Our approach to steroids was equally disciplined. We knew from the RECOVERY trial that steroids were a double-edged sword: they were a miracle for hypoxic patients on oxygen, but a disaster for those with normal oxygen levels. We fought a constant battle against the “steroids for everyone” approach that was rampant in the community—a practice that, as I feared, would later contribute to the horrifying outbreak of “Black Fungus.”
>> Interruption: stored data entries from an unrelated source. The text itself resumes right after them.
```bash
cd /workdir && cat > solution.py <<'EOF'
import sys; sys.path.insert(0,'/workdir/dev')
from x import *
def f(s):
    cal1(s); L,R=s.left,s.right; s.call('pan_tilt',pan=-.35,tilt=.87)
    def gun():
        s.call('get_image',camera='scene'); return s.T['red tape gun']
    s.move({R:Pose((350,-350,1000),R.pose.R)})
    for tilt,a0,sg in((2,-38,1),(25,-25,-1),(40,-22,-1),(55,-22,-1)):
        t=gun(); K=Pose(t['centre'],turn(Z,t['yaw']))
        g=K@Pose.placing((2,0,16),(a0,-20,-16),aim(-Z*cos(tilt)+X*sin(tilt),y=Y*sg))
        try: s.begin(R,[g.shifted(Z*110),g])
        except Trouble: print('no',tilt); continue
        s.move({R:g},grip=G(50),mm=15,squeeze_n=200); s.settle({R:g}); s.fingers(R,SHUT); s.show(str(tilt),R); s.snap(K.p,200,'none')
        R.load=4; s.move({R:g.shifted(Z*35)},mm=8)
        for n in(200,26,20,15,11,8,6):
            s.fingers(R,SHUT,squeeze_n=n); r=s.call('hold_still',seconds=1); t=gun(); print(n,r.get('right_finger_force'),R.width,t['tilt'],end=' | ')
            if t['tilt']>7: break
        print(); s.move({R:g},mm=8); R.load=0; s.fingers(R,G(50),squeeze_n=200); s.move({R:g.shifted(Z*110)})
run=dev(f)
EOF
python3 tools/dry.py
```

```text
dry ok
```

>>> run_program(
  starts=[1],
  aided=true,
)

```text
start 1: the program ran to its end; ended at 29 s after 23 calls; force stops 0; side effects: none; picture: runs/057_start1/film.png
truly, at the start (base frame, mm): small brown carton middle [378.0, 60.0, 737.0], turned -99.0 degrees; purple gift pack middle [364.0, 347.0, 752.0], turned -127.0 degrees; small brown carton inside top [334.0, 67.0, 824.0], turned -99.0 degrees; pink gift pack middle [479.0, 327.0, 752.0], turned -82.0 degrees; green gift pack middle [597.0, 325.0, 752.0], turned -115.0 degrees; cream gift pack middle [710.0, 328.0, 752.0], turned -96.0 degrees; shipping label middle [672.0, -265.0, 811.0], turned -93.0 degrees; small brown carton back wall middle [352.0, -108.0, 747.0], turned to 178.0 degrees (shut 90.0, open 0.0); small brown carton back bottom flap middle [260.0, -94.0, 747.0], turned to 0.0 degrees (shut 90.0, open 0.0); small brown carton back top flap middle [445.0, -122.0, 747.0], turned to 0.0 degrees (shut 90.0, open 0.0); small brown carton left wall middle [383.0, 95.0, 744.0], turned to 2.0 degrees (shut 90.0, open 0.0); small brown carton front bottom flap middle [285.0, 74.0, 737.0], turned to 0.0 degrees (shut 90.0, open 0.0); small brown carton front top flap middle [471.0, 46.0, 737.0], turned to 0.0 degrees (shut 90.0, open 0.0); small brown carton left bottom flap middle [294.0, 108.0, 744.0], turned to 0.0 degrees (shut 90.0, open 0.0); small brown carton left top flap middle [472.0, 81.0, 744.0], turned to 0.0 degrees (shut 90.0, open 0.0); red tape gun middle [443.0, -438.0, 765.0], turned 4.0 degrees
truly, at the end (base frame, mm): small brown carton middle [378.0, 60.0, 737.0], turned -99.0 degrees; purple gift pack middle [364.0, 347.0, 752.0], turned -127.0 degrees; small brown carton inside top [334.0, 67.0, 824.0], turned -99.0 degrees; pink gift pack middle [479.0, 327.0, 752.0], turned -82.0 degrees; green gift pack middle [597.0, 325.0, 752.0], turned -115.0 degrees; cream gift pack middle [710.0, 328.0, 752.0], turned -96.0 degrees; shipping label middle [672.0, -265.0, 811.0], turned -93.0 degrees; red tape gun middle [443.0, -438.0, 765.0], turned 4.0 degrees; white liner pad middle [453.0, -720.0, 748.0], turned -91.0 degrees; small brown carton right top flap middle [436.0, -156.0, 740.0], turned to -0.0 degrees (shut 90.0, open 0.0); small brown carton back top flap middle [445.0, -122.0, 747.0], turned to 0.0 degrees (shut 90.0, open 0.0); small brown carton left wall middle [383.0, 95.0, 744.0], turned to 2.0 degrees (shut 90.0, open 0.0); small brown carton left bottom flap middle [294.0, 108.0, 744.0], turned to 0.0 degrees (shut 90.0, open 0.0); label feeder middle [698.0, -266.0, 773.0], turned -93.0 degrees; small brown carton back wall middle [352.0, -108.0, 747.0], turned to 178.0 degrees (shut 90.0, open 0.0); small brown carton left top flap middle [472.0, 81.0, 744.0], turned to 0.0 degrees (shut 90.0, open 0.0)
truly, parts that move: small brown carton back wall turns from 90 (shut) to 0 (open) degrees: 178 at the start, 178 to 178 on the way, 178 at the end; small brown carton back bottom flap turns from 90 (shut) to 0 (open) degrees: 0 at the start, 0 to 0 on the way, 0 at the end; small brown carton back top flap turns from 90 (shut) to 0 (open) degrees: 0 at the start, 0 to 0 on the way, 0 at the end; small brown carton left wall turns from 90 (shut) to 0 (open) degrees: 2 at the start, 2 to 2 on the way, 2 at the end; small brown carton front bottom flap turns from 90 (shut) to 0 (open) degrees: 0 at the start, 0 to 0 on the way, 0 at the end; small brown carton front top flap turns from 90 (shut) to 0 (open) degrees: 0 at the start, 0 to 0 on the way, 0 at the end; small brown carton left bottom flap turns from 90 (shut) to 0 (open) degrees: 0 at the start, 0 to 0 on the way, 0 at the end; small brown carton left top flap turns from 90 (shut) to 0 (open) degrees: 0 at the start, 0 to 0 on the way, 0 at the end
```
A Public Stand for Evidence

My role in the district governance culminated in a very public declaration of our philosophy. In an interview with The Indian Express on June 9, 2021, I stated clearly that evidence-based healthcare was the cornerstone of Sevagram’s treatment. “We refrain from resorting to anecdotal evidence or promotional research,” I told the press.

Working with the administrators of Wardha was a testament to the power of a “War Room” that actually listens to science. We proved that in the face of a terrifying new disease, the most effective weapon we had was not a new drug, but the discipline of the scientific method. We didn’t just manage a crisis; we managed to keep our integrity intact while doing so.

As we moved toward the peak of the second wave, the “War Room” conversations shifted from drug protocols to something even more fundamental: the very air our patients breathed. The oxygen crisis was coming, and the governance structures we had built were about to be tested to their breaking point.